A General Preprocessing Method for Improved Performance of Epipolar Geometry Estimation Algorithms

In this paper a deterministic preprocessing algorithm is presented, whose output can be given as input to most state-of-the-art epipolar geometry estimation algorithms, improving their results considerably. They are now able to succeed on hard cases for which they failed before. The algorithm consists of three steps, whose scope changes from local to global. In the local step it extracts from a pair of images local features (e.g. SIFT). Similar features from each image are clustered and the clusters are matched yielding a large number of putative matches. In the second step pairs of spatially close features (called 2keypoints) are matched and ranked by a classifier. The 2keypoint matches with the highest ranks are selected. In the global step, from each two 2keypoint matches a fundamental matrix is computed.

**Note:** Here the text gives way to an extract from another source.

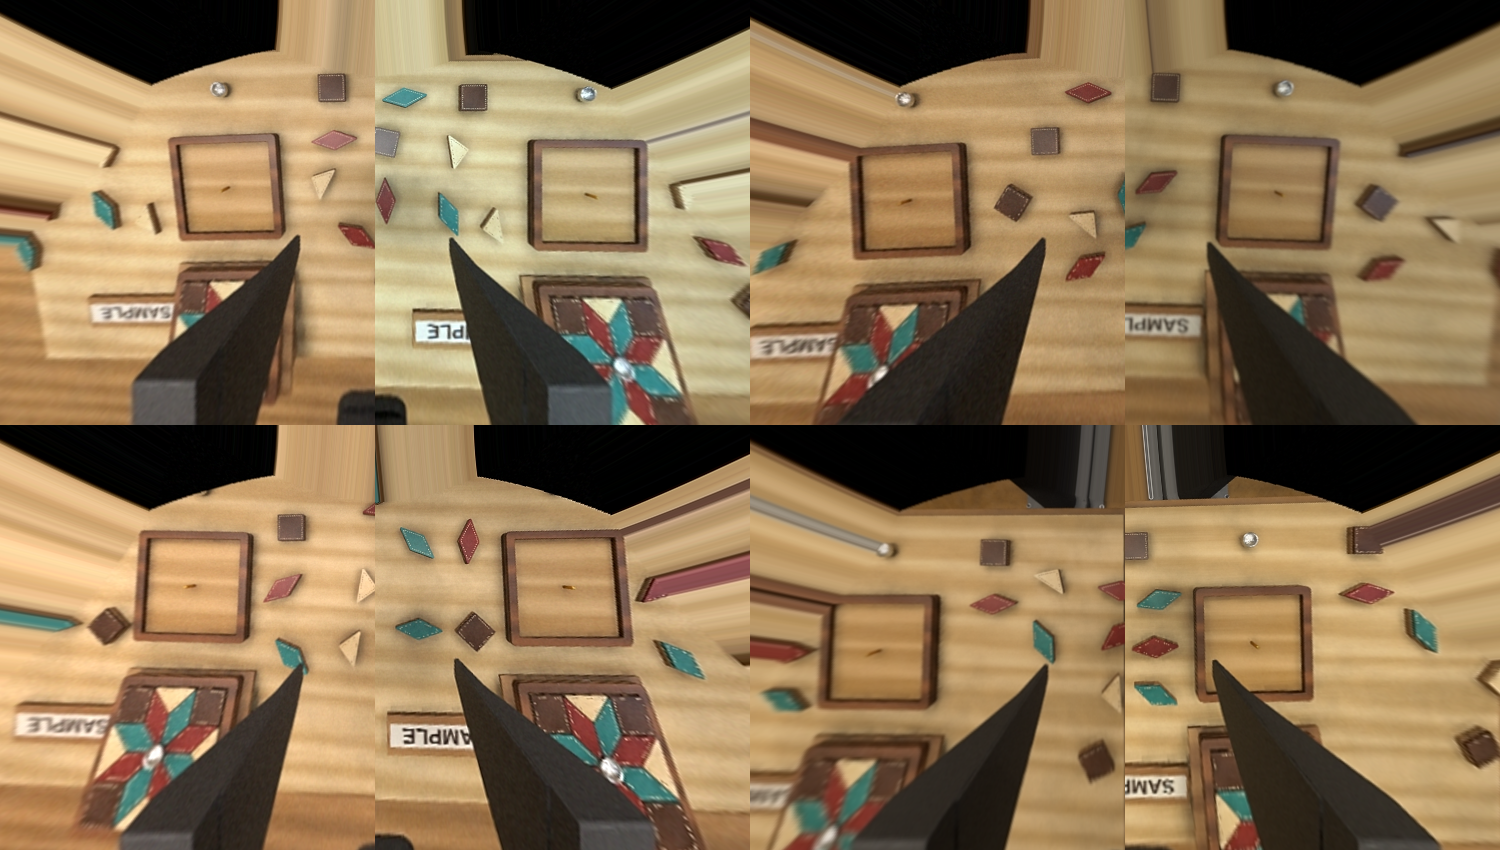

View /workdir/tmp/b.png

As quite a few of the matrices are generated from correct matches they are used to rank the putative matches found in the first step. For each match the number of fundamental matrices, for which it approximately satisfies the epipolar constraint, is calculated. This set of matches is combined with the putative matches generated by standard methods and their probabilities to be correct are estimated by a classifier. These are then given as input to state-of-the-art epipolar geometry estimation algorithms such as BEEM, BLOGS and USAC yielding much better results than the original algorithms. This was shown in extensive testing performed on almost 900 image pairs from six publicly available data-sets.